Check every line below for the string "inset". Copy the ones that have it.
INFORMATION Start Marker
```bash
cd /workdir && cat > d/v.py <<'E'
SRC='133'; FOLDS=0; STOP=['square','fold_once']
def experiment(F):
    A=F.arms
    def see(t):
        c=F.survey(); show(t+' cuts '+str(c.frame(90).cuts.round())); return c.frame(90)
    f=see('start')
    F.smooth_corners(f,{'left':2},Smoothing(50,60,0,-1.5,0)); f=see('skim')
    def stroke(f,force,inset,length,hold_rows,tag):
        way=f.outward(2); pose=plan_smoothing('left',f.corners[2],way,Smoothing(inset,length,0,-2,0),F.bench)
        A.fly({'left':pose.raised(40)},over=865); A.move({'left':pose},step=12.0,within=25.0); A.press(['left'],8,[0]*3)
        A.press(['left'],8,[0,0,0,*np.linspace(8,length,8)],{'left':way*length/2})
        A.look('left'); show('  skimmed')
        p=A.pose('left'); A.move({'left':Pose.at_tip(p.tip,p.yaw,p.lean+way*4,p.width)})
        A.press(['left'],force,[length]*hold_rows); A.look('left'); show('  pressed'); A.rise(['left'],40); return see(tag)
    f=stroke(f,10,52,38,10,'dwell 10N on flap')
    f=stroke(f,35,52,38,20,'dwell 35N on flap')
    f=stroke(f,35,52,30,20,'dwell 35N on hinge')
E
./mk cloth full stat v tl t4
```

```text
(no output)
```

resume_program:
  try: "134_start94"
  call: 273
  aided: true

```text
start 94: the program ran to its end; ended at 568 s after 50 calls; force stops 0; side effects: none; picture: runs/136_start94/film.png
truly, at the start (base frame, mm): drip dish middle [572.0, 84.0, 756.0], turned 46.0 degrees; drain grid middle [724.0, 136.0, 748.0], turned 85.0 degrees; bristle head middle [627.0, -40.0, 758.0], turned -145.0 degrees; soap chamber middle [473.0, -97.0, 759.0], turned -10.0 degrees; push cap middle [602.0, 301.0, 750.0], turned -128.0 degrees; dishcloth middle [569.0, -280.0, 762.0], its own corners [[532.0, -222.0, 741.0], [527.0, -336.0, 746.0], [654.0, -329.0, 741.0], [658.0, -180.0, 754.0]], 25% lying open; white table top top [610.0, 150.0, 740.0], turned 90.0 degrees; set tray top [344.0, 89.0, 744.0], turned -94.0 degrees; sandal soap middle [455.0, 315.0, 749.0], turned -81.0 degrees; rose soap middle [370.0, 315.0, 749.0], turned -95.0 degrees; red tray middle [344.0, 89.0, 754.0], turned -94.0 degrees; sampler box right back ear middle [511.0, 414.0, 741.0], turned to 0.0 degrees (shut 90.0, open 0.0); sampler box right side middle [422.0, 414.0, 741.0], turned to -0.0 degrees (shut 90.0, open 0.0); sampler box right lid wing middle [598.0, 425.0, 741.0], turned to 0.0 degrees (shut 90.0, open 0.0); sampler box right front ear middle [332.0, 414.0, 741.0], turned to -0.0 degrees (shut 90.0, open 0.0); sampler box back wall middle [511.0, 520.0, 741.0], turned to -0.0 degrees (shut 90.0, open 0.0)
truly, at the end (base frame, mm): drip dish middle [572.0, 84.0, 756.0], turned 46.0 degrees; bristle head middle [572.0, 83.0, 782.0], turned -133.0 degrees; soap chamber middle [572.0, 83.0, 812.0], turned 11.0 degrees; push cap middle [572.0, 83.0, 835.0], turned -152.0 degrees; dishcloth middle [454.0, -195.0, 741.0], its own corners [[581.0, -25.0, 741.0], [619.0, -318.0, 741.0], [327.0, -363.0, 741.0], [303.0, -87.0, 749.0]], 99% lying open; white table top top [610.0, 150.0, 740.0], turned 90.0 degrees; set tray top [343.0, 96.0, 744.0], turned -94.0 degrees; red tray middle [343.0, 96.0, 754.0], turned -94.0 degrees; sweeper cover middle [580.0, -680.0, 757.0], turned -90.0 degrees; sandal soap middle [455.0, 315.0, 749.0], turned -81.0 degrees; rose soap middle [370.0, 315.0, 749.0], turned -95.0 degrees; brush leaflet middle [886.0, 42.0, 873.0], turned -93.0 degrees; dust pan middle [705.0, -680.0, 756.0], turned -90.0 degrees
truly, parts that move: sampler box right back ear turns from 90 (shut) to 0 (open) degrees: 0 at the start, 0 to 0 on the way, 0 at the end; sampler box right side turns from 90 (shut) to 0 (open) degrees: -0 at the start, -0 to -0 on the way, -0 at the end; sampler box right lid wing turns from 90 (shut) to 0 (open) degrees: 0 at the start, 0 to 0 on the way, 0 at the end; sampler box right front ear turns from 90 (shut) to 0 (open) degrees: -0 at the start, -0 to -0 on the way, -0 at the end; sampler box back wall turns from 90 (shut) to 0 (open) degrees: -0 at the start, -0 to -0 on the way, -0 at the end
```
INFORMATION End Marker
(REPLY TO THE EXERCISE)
    def stroke(f,force,inset,length,hold_rows,tag):
        way=f.outward(2); pose=plan_smoothing('left',f.corners[2],way,Smoothing(inset,length,0,-2,0),F.bench)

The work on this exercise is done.